Fragment count: 312. Three more Spirit Medicines consumed, bringing his total to six. The warmth was deeper now, the awareness sharper. He could sense thin spots from fifty meters away. The Loot Sight overlay was crisper, more detailed, the market values updating in real-time as he scanned.

And somewhere beneath it all, the hum. The persistent, subsonic vibration that he felt in his molars when the wind was right and the world was quiet. It sounded like the Fog. Like the system itself, grinding through its nightly cycle, running repairs on a reality that was slowly coming apart.

---

On the evening of Day Eighty-Eight, Joss sat at the penthouse dining table with his parents and ate Mara's latest attempt at stir-fry. She'd gotten better. The vegetables were properly timed now, the meat seared instead of steamed, the sauce balanced between salt and sweet. Not Wes-level. Not restaurant-level. But good. Home-level.

"Mercer Repairs had nine clients today," Dol said between bites. "Word is spreading. The building super referred me to two other buildings in the district."

"You should raise your prices."

"When the demand justifies it."

"The demand already--"

"When I say it justifies it." Dol gave him the look. The one that said the conversation was over but the message wasn't.

Mara's tomatoes were six inches tall. She'd started talking to them. Joss didn't comment.

"There's a university entrance exam next month," Mara said, clearing the plates. "Shikang University. I saw the flyer at the community center."

"I know about it."

"You should apply."

"Mom, I run a business."

"You run a business, you fight monsters, and you still haven't taken a day off since your Class Day." She set the plates in the sink with the careful precision of someone who was still amazed by running water. "You're eighteen. You should be in school."

"I'm making more money than most professors."

"Money isn't education." She turned and looked at him. "Your father and I didn't have the chance to go to school. Not real school. Underground had tutors, volunteers, people doing their best with no resources. You have a chance to learn from actual professors, in actual classrooms, about the world you're living in."

Joss started to argue. Then he thought about Dr. Mira Yoon's book on dimensional theory. The Dean of Dimensional Studies at Shikang University. The woman who wrote about the Overseer and Anchor Guardians and the Night Fog's true nature.

"I'll think about it," he said.

"Think fast. Applications close in two weeks."

He went to the balcony. The city spread below, lights against the dark, the Fog a gray-green blanket beyond the barriers. Somewhere in that city, the system was maintaining itself. Patching. Degrading. Every fix costing something.

University. Where a professor who studied the Merge might have answers that no amount of farming could provide.

He pulled up the application on his system interface. Three components: academic assessment (standardized test), physical assessment (combat trial), and class evaluation (skill demonstration).

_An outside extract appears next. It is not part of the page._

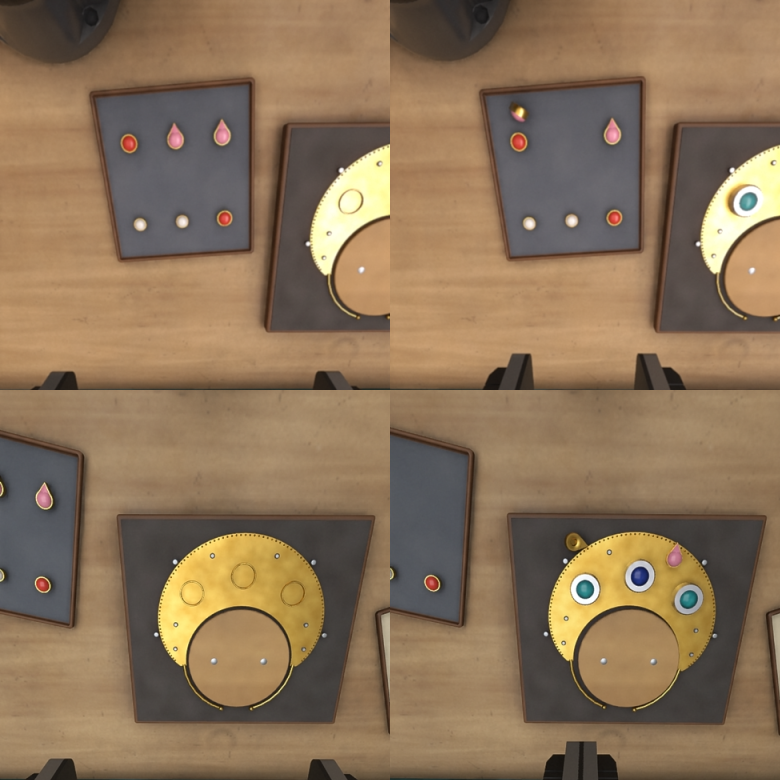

The academic assessment worried him. Underground education was functional, not comprehensive. He could read, write, and do math -- the kind of math that mattered in the tunnels, which was budgets and measurements and supply calculations. But university-level academics meant science, history, dimensional theory. Subjects he'd never studied.

The combat trial didn't worry him at all.

He submitted the application before he could talk himself out of it. Then he went back inside, kissed his mother on the cheek (she froze, because Joss didn't do that, not ever, not since he was ten), and went to his room.

On his cot -- still a cot, not a bed, because old habits died hard even in a penthouse -- he stared at the ceiling and made plans.

The Wolf King was waiting. The university exam was in two weeks. The Harvest Foundation was growing. Rin was projecting 80 million per week in revenue by next month. And somewhere in the game system, something was watching him, reaching through NPC dialogue to tell him that the world was running out of kindness.

Joss closed his eyes. The warmth hummed behind his ribs while the city settled into its nightly quiet and the Fog did its work in the dark.

Tomorrow, the Wolf King.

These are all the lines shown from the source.